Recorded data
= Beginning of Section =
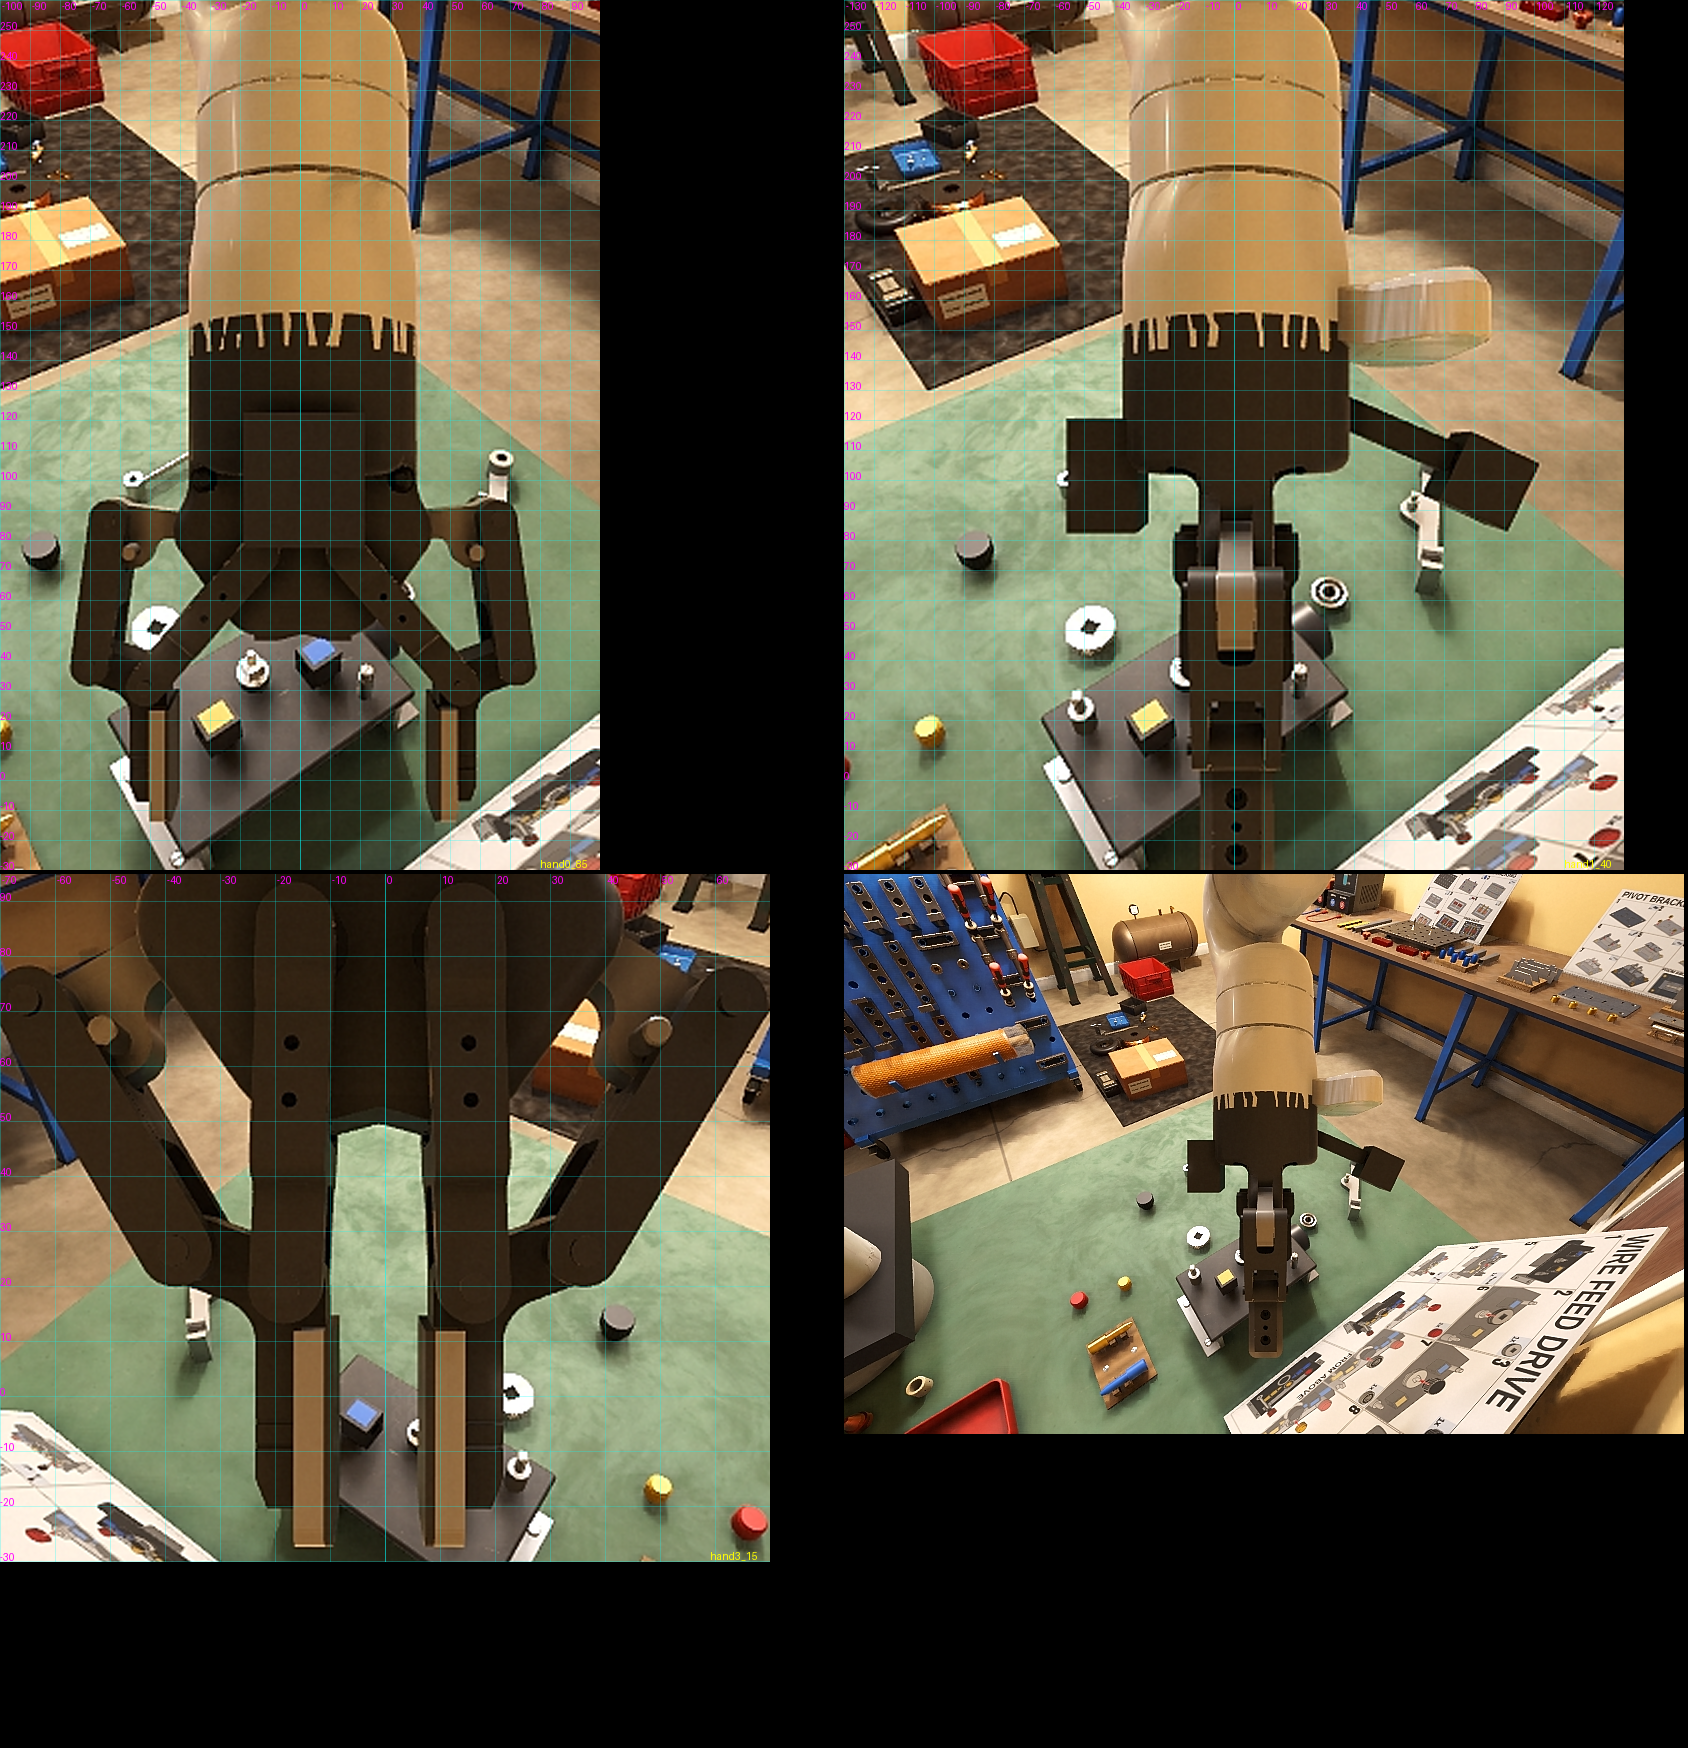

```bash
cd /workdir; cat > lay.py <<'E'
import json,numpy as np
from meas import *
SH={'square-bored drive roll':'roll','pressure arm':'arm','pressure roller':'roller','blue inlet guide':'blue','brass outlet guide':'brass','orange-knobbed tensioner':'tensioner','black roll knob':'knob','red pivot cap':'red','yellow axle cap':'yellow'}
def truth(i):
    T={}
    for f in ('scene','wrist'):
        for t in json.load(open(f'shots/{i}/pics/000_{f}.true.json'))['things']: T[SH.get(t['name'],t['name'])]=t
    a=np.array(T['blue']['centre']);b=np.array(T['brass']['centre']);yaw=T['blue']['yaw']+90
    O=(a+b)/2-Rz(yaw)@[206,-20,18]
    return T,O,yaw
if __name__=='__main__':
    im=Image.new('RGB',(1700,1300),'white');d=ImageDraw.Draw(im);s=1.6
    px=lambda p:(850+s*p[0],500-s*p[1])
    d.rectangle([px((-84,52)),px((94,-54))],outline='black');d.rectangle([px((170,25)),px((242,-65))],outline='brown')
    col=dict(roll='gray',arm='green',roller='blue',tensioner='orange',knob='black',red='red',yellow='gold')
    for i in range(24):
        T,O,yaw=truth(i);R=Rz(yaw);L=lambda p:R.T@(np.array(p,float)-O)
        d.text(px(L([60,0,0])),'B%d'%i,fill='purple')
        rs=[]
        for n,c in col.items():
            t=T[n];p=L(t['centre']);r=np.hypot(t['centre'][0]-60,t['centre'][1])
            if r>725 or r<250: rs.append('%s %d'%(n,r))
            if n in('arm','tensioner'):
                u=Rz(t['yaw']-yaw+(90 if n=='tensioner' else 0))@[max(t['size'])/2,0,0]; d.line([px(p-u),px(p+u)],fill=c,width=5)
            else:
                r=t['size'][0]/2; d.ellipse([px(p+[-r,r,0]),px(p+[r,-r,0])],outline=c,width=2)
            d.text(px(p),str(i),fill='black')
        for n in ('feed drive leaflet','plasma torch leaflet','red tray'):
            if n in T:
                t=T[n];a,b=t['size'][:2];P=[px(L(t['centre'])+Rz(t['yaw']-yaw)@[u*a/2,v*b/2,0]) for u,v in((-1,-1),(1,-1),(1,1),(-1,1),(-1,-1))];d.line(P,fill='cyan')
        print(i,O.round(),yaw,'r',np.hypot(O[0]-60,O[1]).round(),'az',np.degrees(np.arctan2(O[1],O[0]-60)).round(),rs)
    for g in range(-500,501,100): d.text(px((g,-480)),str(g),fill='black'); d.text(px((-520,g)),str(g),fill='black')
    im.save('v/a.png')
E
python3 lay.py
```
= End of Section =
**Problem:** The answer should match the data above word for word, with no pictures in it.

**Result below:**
```bash
cd /workdir; cat > lay.py <<'E'
import json,numpy as np
from meas import *
SH={'square-bored drive roll':'roll','pressure arm':'arm','pressure roller':'roller','blue inlet guide':'blue','brass outlet guide':'brass','orange-knobbed tensioner':'tensioner','black roll knob':'knob','red pivot cap':'red','yellow axle cap':'yellow'}
def truth(i):
    T={}
    for f in ('scene','wrist'):
        for t in json.load(open(f'shots/{i}/pics/000_{f}.true.json'))['things']: T[SH.get(t['name'],t['name'])]=t
    a=np.array(T['blue']['centre']);b=np.array(T['brass']['centre']);yaw=T['blue']['yaw']+90
    O=(a+b)/2-Rz(yaw)@[206,-20,18]
    return T,O,yaw
if __name__=='__main__':
    im=Image.new('RGB',(1700,1300),'white');d=ImageDraw.Draw(im);s=1.6
    px=lambda p:(850+s*p[0],500-s*p[1])
    d.rectangle([px((-84,52)),px((94,-54))],outline='black');d.rectangle([px((170,25)),px((242,-65))],outline='brown')
    col=dict(roll='gray',arm='green',roller='blue',tensioner='orange',knob='black',red='red',yellow='gold')
    for i in range(24):
        T,O,yaw=truth(i);R=Rz(yaw);L=lambda p:R.T@(np.array(p,float)-O)
        d.text(px(L([60,0,0])),'B%d'%i,fill='purple')
        rs=[]
        for n,c in col.items():
            t=T[n];p=L(t['centre']);r=np.hypot(t['centre'][0]-60,t['centre'][1])
            if r>725 or r<250: rs.append('%s %d'%(n,r))
            if n in('arm','tensioner'):
                u=Rz(t['yaw']-yaw+(90 if n=='tensioner' else 0))@[max(t['size'])/2,0,0]; d.line([px(p-u),px(p+u)],fill=c,width=5)
            else:
                r=t['size'][0]/2; d.ellipse([px(p+[-r,r,0]),px(p+[r,-r,0])],outline=c,width=2)
            d.text(px(p),str(i),fill='black')
        for n in ('feed drive leaflet','plasma torch leaflet','red tray'):
            if n in T:
                t=T[n];a,b=t['size'][:2];P=[px(L(t['centre'])+Rz(t['yaw']-yaw)@[u*a/2,v*b/2,0]) for u,v in((-1,-1),(1,-1),(1,1),(-1,1),(-1,-1))];d.line(P,fill='cyan')
        print(i,O.round(),yaw,'r',np.hypot(O[0]-60,O[1]).round(),'az',np.degrees(np.arctan2(O[1],O[0]-60)).round(),rs)
    for g in range(-500,501,100): d.text(px((g,-480)),str(g),fill='black'); d.text(px((-520,g)),str(g),fill='black')
    im.save('v/a.png')
E
python3 lay.py
```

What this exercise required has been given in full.